Can you imagine? The greatest rabbi of the day, a juggler and a body builder, doing full body push ups on his thumbs? They sure built them differently in those days.

Now when it comes to Simchat Torah and dancing around, the dancing is either sedate, boring and perfunctory or drink driven wild chaos masquerading as religious ecstasy. Good for inhibitions perhaps but so is coke. At religious weddings on the other hand you’ll see religious dancing that is choreographed, frum hoedowns or kosher break dancing. But somehow as soon as it gets near a synagogue it tends to lose the plot. Actually modern reenactments of the Well House celebrations are worth looking in on!

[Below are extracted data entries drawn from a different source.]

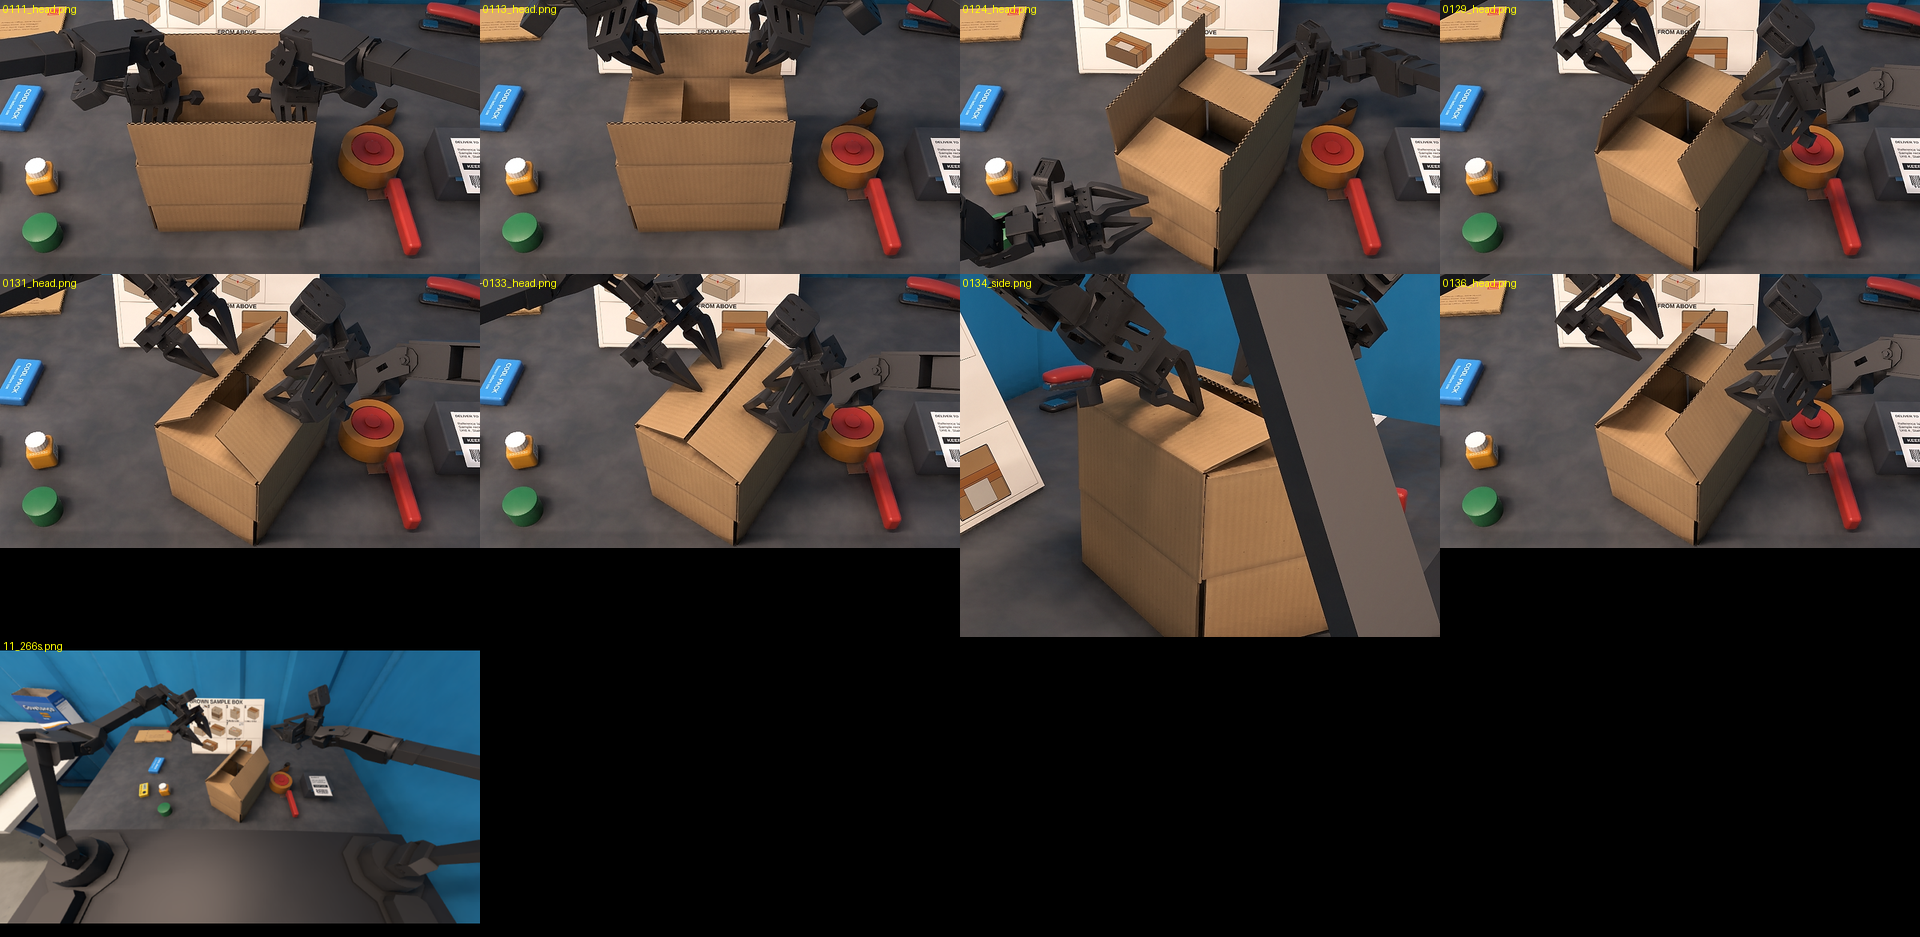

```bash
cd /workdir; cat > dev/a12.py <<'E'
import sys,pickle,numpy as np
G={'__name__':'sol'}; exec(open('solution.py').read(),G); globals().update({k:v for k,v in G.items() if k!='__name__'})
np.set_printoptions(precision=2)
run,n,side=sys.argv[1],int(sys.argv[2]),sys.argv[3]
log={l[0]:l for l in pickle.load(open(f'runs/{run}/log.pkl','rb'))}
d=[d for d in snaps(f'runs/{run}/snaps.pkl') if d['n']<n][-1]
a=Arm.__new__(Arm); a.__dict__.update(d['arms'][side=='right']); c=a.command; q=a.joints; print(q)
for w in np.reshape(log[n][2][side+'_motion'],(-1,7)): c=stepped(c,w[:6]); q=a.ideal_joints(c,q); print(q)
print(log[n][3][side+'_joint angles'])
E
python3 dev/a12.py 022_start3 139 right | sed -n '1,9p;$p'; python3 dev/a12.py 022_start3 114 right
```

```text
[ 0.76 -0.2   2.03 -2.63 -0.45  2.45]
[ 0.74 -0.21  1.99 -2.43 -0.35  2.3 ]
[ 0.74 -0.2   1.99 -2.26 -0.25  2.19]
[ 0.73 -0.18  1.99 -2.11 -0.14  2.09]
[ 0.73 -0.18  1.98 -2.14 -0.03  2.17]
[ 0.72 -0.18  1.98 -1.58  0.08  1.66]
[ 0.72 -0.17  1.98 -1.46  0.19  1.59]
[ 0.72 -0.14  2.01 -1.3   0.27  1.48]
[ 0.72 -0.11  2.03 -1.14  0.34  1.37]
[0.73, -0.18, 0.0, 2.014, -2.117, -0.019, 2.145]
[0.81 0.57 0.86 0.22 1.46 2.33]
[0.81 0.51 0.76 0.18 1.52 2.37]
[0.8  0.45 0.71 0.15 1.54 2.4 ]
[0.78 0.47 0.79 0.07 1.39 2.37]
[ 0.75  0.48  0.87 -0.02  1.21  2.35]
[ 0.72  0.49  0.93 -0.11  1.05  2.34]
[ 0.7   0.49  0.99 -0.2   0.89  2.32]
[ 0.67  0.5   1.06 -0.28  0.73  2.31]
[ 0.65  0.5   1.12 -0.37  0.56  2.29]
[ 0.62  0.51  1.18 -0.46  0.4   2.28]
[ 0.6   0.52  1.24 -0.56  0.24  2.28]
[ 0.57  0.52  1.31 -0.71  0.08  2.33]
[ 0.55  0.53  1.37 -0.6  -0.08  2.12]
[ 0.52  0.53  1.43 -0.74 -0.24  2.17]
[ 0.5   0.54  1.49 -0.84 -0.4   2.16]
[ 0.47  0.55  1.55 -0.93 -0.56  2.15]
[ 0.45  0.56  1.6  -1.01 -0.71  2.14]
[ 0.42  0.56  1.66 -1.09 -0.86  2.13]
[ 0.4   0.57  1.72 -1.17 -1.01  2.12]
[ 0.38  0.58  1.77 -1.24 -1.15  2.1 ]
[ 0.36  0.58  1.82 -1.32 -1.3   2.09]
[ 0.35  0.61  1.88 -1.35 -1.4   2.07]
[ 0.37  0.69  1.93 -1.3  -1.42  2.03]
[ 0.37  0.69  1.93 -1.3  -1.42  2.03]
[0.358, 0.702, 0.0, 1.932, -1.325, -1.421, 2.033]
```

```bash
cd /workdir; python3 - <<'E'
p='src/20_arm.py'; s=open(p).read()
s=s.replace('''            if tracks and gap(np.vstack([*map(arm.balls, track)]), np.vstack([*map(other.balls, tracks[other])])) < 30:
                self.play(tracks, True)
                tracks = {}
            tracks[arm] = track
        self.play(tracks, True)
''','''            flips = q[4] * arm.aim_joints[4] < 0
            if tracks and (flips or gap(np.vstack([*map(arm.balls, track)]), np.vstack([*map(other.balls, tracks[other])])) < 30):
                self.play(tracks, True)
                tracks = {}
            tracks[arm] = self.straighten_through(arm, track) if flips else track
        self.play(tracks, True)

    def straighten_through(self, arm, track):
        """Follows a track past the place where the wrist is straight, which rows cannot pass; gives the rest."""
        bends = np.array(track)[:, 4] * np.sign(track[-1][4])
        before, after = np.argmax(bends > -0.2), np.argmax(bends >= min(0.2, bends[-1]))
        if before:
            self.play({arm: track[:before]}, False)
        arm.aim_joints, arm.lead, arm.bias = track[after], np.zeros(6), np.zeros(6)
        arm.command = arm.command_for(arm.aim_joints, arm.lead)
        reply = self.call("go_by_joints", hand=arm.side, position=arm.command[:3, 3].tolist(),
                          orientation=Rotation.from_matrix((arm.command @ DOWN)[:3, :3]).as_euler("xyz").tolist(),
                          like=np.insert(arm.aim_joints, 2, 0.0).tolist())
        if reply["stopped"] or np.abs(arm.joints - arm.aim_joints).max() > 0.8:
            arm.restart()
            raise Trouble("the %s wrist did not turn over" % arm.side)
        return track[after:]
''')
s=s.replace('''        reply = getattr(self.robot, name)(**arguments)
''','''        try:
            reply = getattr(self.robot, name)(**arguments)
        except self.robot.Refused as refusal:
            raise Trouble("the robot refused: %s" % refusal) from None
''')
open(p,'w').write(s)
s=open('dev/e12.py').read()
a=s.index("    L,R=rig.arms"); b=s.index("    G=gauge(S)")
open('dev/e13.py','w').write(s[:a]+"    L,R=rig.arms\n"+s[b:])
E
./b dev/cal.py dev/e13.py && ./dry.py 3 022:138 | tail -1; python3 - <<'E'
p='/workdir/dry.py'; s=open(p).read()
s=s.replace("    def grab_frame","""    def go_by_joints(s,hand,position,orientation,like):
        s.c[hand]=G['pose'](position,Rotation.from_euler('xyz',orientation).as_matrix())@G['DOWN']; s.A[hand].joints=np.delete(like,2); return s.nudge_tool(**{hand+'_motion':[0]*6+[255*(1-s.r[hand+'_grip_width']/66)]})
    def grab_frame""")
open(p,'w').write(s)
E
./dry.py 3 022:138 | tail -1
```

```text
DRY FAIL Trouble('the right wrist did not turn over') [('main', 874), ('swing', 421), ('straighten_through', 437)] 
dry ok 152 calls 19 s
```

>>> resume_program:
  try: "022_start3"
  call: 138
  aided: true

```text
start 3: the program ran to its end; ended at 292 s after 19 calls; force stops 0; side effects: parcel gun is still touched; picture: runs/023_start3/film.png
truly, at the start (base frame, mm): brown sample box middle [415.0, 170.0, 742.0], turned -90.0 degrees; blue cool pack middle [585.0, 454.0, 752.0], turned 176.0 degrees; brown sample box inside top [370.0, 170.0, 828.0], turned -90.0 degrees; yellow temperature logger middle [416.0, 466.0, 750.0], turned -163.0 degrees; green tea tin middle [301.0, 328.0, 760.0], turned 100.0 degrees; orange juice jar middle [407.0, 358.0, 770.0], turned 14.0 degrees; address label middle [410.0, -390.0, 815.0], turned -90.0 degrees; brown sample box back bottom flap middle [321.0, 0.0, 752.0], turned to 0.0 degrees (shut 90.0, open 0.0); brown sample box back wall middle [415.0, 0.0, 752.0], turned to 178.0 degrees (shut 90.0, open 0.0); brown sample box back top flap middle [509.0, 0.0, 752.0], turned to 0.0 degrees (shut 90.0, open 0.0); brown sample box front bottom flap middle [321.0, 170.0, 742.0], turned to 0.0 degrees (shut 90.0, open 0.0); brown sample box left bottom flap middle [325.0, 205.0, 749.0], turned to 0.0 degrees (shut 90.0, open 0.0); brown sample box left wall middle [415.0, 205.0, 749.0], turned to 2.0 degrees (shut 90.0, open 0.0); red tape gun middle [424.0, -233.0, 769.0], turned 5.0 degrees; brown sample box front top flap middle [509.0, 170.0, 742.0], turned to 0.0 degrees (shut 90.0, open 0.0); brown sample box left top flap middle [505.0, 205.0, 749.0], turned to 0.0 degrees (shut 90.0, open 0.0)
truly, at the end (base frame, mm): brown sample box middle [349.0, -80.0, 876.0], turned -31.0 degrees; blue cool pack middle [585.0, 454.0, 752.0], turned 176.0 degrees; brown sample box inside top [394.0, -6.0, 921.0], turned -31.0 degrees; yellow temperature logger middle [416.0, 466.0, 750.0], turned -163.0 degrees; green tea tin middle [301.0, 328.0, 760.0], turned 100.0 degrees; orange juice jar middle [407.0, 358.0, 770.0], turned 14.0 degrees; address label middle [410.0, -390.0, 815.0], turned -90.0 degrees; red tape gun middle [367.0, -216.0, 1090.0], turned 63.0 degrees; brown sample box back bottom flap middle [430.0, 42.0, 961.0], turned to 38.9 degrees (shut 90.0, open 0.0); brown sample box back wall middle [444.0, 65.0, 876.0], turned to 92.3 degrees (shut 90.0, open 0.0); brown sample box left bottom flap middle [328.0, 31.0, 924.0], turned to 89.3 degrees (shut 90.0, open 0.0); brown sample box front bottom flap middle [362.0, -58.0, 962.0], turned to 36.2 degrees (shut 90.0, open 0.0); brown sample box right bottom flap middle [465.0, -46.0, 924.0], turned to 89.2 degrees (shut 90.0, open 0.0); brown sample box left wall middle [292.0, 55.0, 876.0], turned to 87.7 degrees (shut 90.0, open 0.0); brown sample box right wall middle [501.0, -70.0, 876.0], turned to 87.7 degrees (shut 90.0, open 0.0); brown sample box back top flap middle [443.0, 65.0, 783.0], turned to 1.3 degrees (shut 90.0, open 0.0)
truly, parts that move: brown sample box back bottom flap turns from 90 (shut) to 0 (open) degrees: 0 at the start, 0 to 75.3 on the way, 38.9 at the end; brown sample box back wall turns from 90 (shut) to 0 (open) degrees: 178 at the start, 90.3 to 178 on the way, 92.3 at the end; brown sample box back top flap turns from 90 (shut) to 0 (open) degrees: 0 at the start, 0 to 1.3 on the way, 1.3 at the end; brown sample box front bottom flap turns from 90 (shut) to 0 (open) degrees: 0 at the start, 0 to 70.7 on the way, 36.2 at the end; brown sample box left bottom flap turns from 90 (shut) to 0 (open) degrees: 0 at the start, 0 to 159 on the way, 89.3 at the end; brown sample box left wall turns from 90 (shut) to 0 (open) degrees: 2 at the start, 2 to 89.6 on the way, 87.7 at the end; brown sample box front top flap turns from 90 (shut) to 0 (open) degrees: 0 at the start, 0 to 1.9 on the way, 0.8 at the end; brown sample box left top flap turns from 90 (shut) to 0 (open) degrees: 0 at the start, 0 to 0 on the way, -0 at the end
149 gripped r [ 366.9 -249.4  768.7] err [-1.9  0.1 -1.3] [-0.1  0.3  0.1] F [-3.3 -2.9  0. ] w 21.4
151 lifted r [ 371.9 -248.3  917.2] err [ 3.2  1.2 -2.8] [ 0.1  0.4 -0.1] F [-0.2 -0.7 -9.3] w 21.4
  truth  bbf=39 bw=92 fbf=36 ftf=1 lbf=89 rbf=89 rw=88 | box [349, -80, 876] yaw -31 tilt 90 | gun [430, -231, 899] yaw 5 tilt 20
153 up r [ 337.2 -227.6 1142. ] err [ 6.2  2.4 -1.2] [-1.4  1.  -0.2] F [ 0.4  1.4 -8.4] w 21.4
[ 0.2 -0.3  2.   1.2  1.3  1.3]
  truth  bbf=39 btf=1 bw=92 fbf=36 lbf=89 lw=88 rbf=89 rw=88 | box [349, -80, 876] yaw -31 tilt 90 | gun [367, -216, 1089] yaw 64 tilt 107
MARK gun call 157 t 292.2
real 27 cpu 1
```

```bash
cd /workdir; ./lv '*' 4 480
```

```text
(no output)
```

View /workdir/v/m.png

Perhaps it’s a sign of age that I simply don’t enjoy hopping around holding on to a sweaty man, or being squashed in a tightly pressed circle of slow moving shocklers. And I certainly don’t like getting drunk. But on the other hand I can’t juggle and as for press ups I need two full hands and its still a struggle. I love Torah. Not so keen on the dancing. Is there something wrong with me? Is this where my inhibiting Anglo upbringing that has somehow got in the way and overcomes my yeshiva training? Am I allowing “English” decorum to inhibit religious fervor? Or is it simply that a lot of what passes for religious enthusiasm is fake and I see through it?

I don’t really know. But I do know that all this underlines the fact that Jewish custom and tradition is so varied and variegated, it offers so many different ways of celebrating life and spirit that if one is interested in looking one can surely find something that will appeal. Just don’t expect everyone else to agree with your choices!